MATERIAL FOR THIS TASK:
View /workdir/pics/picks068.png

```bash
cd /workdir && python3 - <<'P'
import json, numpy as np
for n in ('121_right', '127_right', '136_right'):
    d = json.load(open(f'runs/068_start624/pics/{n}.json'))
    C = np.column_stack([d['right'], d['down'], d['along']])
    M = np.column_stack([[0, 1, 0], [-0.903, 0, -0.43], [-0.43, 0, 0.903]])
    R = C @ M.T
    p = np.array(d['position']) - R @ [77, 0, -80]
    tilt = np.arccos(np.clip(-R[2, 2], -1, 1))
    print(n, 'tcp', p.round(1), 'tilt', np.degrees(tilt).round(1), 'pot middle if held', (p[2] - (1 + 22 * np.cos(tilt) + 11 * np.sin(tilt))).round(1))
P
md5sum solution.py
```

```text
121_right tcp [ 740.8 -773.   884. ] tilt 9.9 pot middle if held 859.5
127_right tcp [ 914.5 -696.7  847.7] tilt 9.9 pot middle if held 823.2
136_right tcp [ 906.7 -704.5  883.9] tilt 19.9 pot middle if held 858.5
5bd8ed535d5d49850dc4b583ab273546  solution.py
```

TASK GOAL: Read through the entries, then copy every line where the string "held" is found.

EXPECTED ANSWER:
    print(n, 'tcp', p.round(1), 'tilt', np.degrees(tilt).round(1), 'pot middle if held', (p[2] - (1 + 22 * np.cos(tilt) + 11 * np.sin(tilt))).round(1))
121_right tcp [ 740.8 -773.   884. ] tilt 9.9 pot middle if held 859.5
127_right tcp [ 914.5 -696.7  847.7] tilt 9.9 pot middle if held 823.2
136_right tcp [ 906.7 -704.5  883.9] tilt 19.9 pot middle if held 858.5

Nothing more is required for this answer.